"Mr. Bogosian is a hilarious wit: there is one line after another that you will quote to friends. He is a born storyteller with perfect pitch for the voices of various ethnic, racial and economic backgrounds. Using every powerful means available to a theatre artist, he shakes the cages of a complacent country engulfed by homelessness to ask just exactly who, if anyone, is home." -Frank Rich, New York Times
"Greatly and bilaterally talented... spiky, stinging, caustic without cauterizing. And funny." -John Simon, New York Magazine
"Scabrously funny... a dervish of a performer, ricocheting off the walls of the male psyche." -Boston Phoenix
Eric Bogosian is one of our most innovative and provocative artists, with a unique gift for portraying the currents and idioms of contemporary society. The monologues in Sex, Drugs, Rock & Roll form a composite picture of the complex, sometimes alarming state of American culture in the 1990s.

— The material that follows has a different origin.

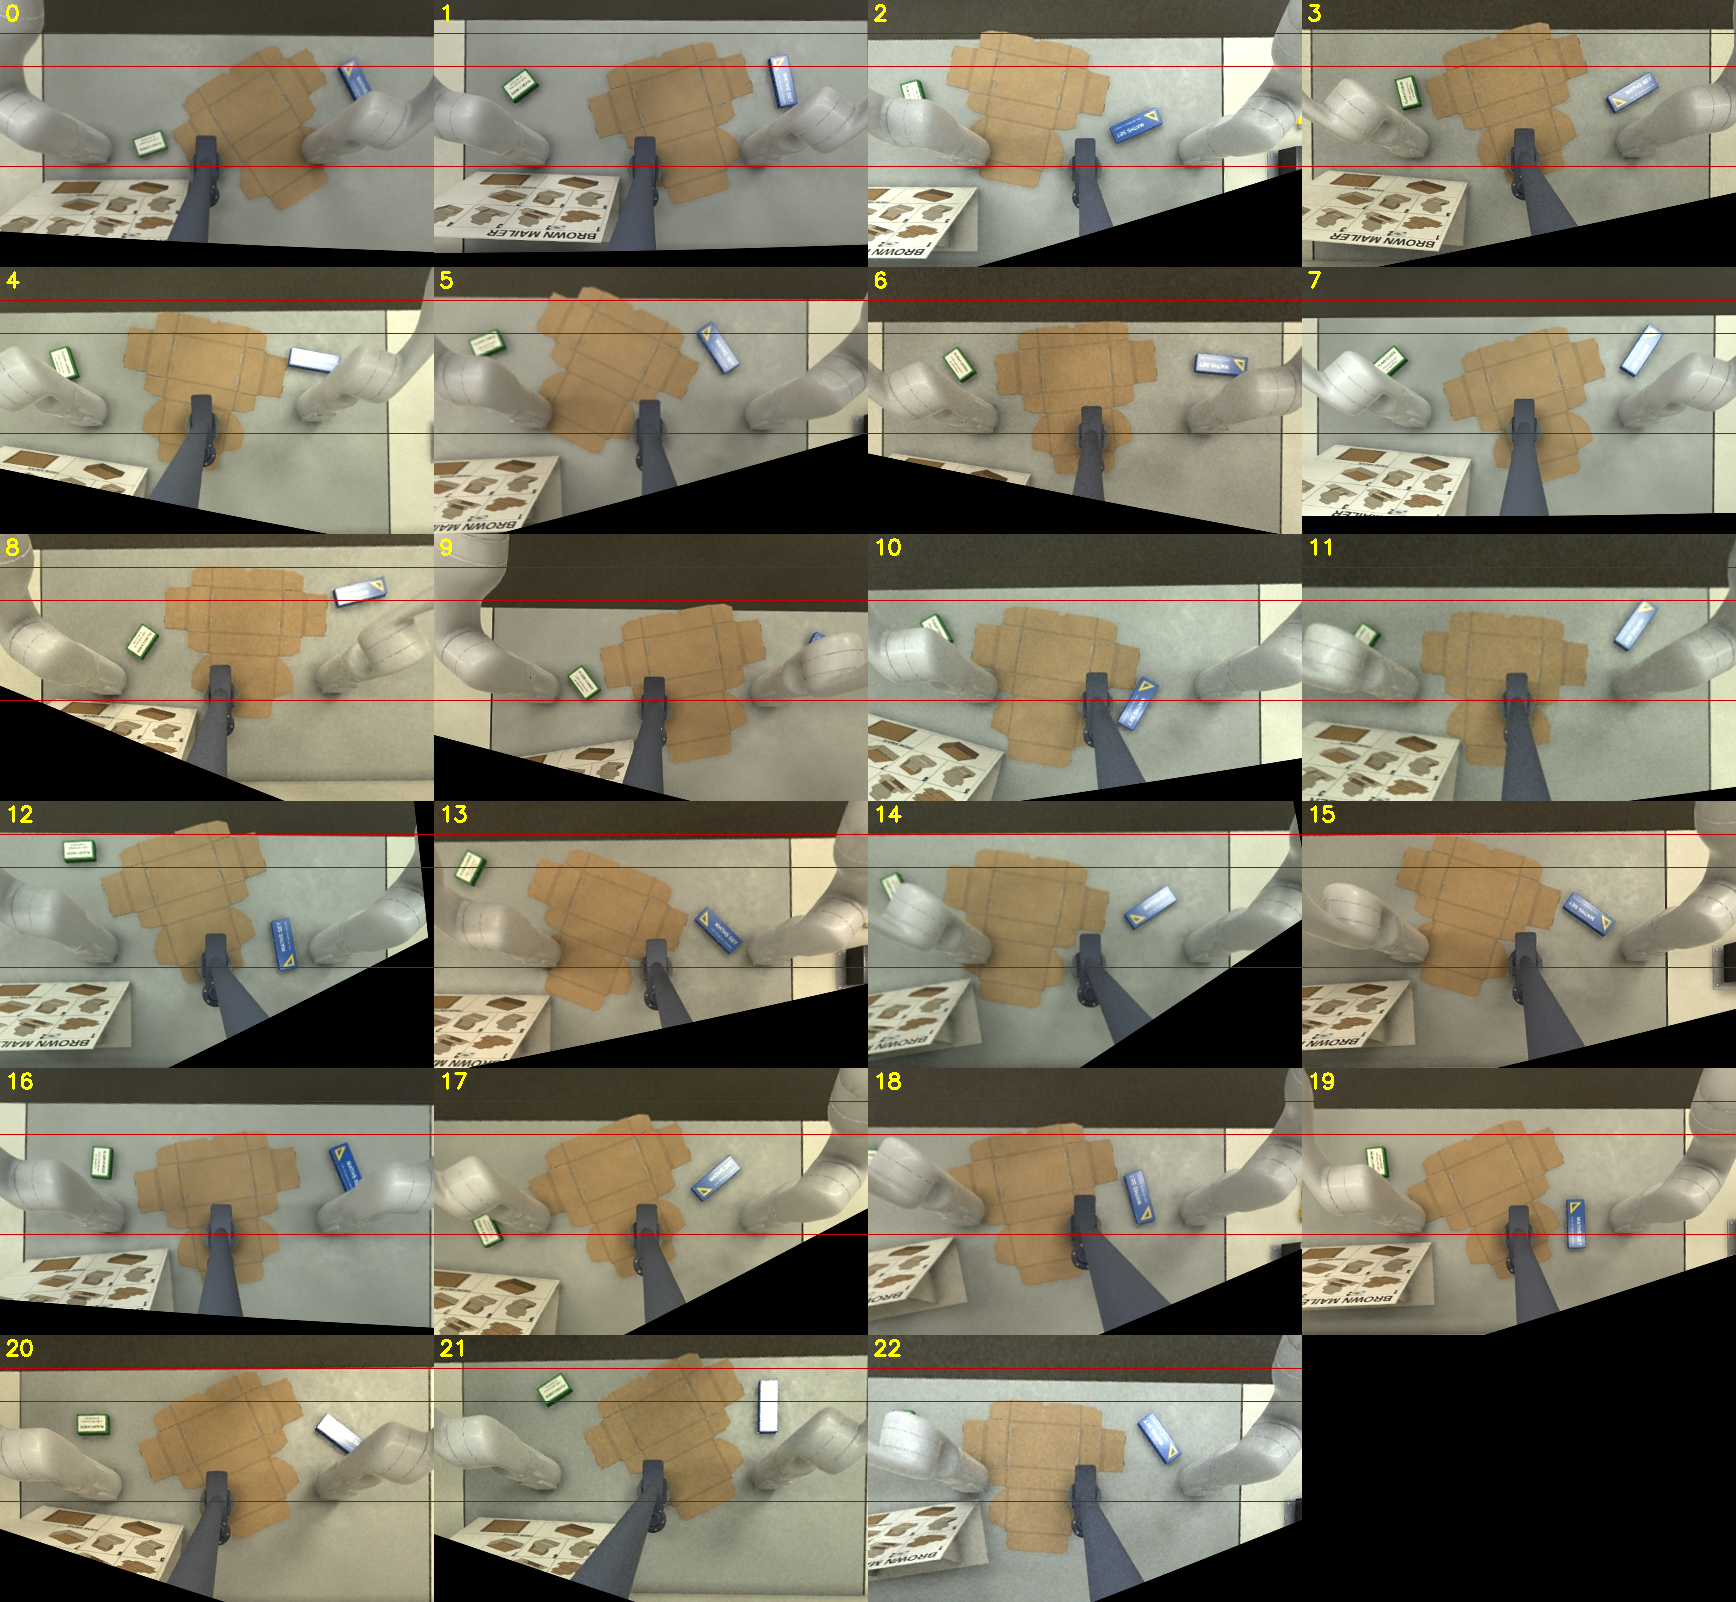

One of America’s premier performers and most innovative and provocative artists, Bogosian’s plays and solo work include suburbia (Lincoln Center Theater, 1994; adapted to film by director Richard Linklater, 1996); Sex, Drugs, Rock & Roll, Pounding Nails in the Floor with My Forehead; Griller; Humpty Dumpty; 1+1; Skunkweed; Wake Up and Smell the Coffee; Drinking in America; Notes from Underground and Talk Radio (Pulitzer Prize finalist; New York Shakespeare Festival, 1987; Broadway, 2007; adapted to film by director Oliver Stone, 1988). He has starred in a wide variety of film, TV and stage roles. Most recently, he created the character of Captain Danny Ross on the long-running series Law & Order: Criminal Intent. In 2014, TCG published 100 (monologues), a collection that commemorates thirty years of Bogosian’s solo-performance career.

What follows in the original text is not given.